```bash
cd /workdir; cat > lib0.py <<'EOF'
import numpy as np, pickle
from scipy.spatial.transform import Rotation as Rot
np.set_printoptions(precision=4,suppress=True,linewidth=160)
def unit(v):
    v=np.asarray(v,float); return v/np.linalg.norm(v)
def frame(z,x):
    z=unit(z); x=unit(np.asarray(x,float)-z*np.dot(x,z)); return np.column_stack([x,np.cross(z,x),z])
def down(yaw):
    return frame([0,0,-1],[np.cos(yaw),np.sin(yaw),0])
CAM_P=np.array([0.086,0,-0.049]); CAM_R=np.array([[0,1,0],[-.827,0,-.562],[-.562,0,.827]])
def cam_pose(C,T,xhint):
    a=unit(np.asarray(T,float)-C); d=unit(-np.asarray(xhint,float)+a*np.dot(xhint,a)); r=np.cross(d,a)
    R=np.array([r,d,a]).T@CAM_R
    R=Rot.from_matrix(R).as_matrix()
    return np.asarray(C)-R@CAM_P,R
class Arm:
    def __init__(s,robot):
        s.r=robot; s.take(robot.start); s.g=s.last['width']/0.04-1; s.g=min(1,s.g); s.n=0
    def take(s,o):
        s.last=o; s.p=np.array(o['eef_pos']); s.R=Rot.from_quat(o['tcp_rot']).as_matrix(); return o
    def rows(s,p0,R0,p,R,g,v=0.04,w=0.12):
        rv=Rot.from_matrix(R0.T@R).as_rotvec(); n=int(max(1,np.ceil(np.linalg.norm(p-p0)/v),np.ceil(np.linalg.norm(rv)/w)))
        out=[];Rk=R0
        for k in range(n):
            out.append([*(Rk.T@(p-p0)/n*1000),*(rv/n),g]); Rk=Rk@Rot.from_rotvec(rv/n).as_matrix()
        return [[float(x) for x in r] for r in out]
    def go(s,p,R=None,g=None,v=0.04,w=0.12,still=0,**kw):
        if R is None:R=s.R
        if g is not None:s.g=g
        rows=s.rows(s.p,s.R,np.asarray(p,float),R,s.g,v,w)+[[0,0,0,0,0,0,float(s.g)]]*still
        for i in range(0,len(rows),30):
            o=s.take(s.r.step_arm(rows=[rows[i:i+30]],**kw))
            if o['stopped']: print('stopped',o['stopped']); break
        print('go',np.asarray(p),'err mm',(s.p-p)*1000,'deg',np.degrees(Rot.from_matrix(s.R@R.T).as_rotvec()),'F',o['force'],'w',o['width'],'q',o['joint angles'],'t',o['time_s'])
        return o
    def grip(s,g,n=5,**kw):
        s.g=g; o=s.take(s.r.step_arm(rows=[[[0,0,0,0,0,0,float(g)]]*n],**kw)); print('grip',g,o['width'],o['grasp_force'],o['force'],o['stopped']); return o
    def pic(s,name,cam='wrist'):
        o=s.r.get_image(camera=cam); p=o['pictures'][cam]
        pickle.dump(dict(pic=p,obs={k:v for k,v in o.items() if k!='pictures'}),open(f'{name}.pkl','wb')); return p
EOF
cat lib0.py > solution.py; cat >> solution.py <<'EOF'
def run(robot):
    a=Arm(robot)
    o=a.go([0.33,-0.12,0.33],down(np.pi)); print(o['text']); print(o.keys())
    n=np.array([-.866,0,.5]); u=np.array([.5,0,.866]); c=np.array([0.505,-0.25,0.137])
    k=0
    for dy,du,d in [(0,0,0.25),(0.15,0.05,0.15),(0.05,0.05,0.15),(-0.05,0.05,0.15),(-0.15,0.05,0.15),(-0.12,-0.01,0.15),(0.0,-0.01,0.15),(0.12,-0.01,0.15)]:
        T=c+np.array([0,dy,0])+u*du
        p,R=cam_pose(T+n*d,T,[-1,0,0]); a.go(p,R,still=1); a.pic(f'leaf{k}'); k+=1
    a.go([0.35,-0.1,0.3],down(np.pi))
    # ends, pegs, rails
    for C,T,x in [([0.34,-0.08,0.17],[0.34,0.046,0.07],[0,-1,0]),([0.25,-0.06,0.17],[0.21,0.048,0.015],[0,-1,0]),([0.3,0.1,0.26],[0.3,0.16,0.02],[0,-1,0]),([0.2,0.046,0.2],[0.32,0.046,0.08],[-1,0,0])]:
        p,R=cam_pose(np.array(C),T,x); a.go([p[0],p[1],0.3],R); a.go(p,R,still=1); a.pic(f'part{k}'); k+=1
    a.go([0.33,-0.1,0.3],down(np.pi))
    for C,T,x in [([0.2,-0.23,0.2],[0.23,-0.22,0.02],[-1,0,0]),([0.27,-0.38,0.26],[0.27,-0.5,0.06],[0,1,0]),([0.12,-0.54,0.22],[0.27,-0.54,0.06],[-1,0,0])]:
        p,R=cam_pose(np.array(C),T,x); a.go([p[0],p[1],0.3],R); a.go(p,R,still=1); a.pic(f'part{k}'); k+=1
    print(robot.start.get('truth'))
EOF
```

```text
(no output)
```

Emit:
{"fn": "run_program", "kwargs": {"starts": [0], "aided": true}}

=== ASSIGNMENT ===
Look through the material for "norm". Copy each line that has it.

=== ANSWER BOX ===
    v=np.asarray(v,float); return v/np.linalg.norm(v)
        rv=Rot.from_matrix(R0.T@R).as_rotvec(); n=int(max(1,np.ceil(np.linalg.norm(p-p0)/v),np.ceil(np.linalg.norm(rv)/w)))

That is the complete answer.